Linking Transcriptomic and Imaging Data Defines Features of a Favorable Tumor Immune Microenvironment and Identifies a Combination Biomarker for Primary Melanoma.

Patients with resected stage II-III melanoma have approximately a 35% chance of death from their disease. A deeper understanding of the tumor immune microenvironment (TIME) is required to stratify patients and identify factors leading to therapy resistance. We previously identified that the melanoma immune profile (MIP), an IFN-based gene signature, and the ratio of CD8+ cytotoxic T lymphocytes (CTL) to CD68+ macrophages both predict disease-specific survival (DSS). Here, we compared primary with metastatic tumors and found that the nuclei of tumor cells were significantly larger in metastases. The CTL/macrophage ratio was significantly different between primary tumors without distant metastatic recurrence (DMR) and metastases. Patients without DMR had higher degrees of clustering between tumor cells and CTLs, and between tumor cells and HLA-DR+ macrophages, but not HLA-DR- macrophages. The HLA-DR- subset coexpressed CD163+CSF1R+ at higher levels than CD68+HLA-DR+ macrophages, consistent with an M2 phenotype. Finally, combined transcriptomic and multiplex data revealed that densities of CD8 and M1 macrophages correlated with their respective cell phenotype signatures. Combination of the MIP signature with the CTL/macrophage ratio stratified patients into three risk groups that were predictive of DSS, highlighting the potential use of combination biomarkers for adjuvant therapy. SIGNIFICANCE: These findings provide a deeper understanding of the tumor immune microenvironment by combining multiple modalities to stratify patients into risk groups, a critical step to improving the management of patients with melanoma.

Quantitative Analysis of Immune Infiltrates in Primary Melanoma.
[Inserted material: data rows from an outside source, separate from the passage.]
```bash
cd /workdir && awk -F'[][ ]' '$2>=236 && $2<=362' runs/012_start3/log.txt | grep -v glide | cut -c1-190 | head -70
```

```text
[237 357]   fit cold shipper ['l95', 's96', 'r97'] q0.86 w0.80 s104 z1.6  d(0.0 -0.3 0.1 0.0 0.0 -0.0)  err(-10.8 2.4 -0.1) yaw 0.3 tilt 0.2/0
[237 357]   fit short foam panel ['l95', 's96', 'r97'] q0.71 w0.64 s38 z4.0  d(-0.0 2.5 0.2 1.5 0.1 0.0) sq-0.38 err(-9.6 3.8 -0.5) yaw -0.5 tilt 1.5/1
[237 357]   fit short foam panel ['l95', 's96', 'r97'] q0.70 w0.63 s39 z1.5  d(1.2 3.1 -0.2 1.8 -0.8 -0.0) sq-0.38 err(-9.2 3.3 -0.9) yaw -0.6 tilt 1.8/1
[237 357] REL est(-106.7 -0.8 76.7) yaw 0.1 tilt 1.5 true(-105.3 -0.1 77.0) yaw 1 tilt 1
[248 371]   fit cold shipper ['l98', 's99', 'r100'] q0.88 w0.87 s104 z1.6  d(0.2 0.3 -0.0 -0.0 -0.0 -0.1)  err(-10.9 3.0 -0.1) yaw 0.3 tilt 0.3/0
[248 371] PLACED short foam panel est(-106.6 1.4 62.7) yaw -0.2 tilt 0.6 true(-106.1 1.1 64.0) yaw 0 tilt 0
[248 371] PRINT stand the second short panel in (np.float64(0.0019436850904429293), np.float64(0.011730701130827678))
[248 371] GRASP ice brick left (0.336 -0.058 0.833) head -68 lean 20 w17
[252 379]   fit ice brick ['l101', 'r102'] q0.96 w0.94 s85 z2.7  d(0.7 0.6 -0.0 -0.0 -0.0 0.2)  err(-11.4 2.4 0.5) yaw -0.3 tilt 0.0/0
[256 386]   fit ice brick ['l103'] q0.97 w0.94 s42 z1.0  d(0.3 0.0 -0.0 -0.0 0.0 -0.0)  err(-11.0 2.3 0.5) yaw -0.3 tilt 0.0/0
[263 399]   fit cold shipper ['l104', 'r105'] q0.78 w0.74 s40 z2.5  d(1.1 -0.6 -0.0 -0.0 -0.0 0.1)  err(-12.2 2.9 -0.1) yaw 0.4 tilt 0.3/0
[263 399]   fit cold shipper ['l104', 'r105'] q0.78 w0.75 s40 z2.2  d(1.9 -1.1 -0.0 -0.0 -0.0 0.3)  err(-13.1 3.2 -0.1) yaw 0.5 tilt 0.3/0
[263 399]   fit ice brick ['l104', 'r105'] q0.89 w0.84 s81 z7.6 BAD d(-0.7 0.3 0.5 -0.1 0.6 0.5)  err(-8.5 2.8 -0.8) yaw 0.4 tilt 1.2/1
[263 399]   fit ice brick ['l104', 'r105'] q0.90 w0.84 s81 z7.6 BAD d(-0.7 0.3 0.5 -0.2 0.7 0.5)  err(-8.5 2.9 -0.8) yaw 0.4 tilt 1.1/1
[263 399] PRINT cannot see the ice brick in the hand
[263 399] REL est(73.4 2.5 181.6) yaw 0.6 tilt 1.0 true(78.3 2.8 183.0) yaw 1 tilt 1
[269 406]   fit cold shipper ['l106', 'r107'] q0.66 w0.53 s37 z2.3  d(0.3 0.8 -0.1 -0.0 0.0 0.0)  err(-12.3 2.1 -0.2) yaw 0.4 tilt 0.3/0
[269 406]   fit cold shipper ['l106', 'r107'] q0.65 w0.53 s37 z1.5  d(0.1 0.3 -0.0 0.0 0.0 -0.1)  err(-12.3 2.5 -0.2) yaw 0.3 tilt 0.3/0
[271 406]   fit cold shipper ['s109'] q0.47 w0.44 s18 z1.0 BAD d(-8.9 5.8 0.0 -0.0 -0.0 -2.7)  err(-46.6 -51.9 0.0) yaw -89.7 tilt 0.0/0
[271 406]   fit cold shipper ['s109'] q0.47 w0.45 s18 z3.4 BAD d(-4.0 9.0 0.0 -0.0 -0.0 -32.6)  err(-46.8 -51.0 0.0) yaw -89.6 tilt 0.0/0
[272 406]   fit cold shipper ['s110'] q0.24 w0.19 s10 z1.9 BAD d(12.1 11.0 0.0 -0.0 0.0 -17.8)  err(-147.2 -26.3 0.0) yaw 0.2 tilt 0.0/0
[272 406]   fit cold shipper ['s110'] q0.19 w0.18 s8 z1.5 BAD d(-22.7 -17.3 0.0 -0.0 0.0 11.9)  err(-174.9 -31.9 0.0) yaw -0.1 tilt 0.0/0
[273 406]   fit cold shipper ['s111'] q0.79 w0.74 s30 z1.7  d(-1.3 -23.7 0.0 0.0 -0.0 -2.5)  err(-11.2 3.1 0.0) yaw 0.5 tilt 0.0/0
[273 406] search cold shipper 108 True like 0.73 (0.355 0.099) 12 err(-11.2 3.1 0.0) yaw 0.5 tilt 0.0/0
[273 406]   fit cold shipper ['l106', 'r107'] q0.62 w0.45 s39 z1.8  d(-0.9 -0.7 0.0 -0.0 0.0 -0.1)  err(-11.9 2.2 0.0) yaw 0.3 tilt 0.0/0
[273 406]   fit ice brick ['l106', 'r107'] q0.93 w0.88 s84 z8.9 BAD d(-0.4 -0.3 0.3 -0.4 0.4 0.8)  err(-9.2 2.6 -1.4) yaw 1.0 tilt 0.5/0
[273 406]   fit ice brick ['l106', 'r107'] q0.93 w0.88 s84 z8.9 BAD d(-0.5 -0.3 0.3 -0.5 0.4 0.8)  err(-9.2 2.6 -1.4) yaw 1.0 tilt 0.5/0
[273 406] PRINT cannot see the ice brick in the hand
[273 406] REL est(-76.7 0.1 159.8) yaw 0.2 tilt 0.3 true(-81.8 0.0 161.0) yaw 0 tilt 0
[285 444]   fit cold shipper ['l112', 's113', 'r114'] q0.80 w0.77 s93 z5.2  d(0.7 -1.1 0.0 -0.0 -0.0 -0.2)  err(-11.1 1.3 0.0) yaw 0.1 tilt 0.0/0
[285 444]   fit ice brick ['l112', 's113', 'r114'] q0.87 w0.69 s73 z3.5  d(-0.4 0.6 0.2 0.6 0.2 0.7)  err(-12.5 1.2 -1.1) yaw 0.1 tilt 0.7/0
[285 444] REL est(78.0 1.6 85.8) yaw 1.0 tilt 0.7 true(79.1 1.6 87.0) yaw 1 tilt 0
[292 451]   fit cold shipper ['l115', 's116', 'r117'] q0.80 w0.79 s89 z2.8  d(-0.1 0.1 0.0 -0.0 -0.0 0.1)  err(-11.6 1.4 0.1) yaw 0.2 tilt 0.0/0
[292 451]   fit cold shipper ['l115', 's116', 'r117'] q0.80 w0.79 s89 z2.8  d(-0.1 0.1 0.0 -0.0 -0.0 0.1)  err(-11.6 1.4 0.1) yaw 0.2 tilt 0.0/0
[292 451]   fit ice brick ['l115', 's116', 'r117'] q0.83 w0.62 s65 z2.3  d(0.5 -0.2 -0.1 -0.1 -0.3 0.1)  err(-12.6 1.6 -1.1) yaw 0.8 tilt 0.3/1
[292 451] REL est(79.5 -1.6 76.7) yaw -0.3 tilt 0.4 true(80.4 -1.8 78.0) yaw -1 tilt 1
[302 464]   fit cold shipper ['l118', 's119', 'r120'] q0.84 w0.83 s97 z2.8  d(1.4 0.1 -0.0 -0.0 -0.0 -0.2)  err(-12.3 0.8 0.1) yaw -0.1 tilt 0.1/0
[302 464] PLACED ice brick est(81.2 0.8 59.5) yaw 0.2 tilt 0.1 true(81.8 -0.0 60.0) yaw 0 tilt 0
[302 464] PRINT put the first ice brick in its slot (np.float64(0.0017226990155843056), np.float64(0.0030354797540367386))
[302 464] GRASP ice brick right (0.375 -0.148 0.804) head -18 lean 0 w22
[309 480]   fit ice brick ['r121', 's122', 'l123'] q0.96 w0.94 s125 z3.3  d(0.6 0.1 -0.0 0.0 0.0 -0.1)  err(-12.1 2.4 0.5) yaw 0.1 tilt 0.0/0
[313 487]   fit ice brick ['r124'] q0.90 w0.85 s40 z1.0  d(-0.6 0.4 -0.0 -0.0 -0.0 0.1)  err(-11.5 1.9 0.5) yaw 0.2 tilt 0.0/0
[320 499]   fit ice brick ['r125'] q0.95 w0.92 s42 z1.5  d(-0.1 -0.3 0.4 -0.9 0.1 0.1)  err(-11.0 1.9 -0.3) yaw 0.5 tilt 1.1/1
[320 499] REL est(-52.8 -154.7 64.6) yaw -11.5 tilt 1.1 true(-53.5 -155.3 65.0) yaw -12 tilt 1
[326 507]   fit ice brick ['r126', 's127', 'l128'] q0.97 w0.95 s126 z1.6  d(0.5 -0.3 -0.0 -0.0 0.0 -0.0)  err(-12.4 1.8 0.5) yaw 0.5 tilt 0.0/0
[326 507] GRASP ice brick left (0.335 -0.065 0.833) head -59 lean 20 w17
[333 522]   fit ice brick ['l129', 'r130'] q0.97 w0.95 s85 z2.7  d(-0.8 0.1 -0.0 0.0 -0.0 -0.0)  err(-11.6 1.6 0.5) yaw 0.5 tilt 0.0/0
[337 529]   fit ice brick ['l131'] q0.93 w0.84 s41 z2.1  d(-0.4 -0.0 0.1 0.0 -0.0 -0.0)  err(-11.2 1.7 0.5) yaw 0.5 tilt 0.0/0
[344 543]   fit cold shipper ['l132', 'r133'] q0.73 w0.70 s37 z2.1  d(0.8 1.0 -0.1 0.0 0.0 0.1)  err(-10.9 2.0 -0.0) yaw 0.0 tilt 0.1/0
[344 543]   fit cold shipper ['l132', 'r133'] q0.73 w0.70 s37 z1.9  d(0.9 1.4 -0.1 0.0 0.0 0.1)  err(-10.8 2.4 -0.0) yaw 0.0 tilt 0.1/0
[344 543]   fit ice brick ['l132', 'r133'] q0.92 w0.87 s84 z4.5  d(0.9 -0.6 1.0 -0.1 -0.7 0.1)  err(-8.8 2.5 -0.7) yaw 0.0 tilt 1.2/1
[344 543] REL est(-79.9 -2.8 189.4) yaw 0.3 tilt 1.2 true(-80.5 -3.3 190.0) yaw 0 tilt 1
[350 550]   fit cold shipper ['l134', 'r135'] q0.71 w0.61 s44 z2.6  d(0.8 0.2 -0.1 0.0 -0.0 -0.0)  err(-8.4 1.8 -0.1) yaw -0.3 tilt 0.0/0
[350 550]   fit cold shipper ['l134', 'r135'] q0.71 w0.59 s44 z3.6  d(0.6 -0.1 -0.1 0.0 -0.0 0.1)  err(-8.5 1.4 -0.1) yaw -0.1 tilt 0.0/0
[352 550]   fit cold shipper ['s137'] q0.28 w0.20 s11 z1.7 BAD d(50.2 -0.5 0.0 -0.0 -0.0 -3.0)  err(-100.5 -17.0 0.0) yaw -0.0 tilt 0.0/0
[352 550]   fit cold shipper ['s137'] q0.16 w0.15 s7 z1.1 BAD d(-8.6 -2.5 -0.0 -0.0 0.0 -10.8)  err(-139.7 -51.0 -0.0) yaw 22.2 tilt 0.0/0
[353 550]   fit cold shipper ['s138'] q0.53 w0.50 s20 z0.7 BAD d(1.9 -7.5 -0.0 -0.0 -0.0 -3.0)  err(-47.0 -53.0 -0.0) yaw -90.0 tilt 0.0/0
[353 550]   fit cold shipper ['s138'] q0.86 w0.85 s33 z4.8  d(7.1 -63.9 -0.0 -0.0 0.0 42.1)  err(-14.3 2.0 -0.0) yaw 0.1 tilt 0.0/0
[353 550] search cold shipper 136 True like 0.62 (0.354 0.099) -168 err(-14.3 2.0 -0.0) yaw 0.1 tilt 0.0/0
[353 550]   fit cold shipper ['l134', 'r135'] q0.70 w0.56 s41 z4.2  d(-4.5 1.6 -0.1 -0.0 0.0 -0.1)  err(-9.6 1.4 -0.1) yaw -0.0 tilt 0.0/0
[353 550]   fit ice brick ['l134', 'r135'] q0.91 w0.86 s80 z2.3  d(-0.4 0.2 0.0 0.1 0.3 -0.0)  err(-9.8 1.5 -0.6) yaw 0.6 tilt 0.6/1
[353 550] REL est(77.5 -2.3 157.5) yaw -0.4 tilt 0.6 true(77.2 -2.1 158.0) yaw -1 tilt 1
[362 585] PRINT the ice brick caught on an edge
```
Novel methods to analyze the tumor microenvironment (TME) are urgently needed to stratify melanoma patients for adjuvant immunotherapy. Tumor-infiltrating lymphocyte (TIL) analysis, by conventional pathologic methods, is predictive but is insufficiently precise for clinical application. Quantitative multiplex immunofluorescence (qmIF) allows for evaluation of the TME using multiparameter phenotyping, tissue segmentation, and quantitative spatial analysis (qSA). Given that CD3+CD8+ cytotoxic lymphocytes (CTLs) promote antitumor immunity, whereas CD68+ macrophages impair immunity, we hypothesized that quantification and spatial analysis of macrophages and CTLs would correlate with clinical outcome. We applied qmIF to 104 primary stage II to III melanoma tumors and found that CTLs were closer in proximity to activated (CD68+HLA-DR+) macrophages than nonactivated (CD68+HLA-DR-) macrophages (P < 0.0001). CTLs were further in proximity from proliferating SOX10+ melanoma cells than nonproliferating ones (P < 0.0001). In 64 patients with known cause of death, we found that high CTL and low macrophage density in the stroma (P = 0.0038 and P = 0.0006, respectively) correlated with disease-specific survival (DSS), but the correlation was less significant for CTL and macrophage density in the tumor (P = 0.0147 and P = 0.0426, respectively). DSS correlation was strongest for stromal HLA-DR+ CTLs (P = 0.0005). CTL distance to HLA-DR- macrophages associated with poor DSS (P = 0.0016), whereas distance to Ki67- tumor cells associated inversely with DSS (P = 0.0006). A low CTL/macrophage ratio in the stroma conferred a hazard ratio (HR) of 3.719 for death from melanoma and correlated with shortened overall survival (OS) in the complete 104 patient cohort by Cox analysis (P = 0.009) and merits further development as a biomarker for clinical application. Cancer Immunol Res; 6(4); 481-93. ©2018 AACR.